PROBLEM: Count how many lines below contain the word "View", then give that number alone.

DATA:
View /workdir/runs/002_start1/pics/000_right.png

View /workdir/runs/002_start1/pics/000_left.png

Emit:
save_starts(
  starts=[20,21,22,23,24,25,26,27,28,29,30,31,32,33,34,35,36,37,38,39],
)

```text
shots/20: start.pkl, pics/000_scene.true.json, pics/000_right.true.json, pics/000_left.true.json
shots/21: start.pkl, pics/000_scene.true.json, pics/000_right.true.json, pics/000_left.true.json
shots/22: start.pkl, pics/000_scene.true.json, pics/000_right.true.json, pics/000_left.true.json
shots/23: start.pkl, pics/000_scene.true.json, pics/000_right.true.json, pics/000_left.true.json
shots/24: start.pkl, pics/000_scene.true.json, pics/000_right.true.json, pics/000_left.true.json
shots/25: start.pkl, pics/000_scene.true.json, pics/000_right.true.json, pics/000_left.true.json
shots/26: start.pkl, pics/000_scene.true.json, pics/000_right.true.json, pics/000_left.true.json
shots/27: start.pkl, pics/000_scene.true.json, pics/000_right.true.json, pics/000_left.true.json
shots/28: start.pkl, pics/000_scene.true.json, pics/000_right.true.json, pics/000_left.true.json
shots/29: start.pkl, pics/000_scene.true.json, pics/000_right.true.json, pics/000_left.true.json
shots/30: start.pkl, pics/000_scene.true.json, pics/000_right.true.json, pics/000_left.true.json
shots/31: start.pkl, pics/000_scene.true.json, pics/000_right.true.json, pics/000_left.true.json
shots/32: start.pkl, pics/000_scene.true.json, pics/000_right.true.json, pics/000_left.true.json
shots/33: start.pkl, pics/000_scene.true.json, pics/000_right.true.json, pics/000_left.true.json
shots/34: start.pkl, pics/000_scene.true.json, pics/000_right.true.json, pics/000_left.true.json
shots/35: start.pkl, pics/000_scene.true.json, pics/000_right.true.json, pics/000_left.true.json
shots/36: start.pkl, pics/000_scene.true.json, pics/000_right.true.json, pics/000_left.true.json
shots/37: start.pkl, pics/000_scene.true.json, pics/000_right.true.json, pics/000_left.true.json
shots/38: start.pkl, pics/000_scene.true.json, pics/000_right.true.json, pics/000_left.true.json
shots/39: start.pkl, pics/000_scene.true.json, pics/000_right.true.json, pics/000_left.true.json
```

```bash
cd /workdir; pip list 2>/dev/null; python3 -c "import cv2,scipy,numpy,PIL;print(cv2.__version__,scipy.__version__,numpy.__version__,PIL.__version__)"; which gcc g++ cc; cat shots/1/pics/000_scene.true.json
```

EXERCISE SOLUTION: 2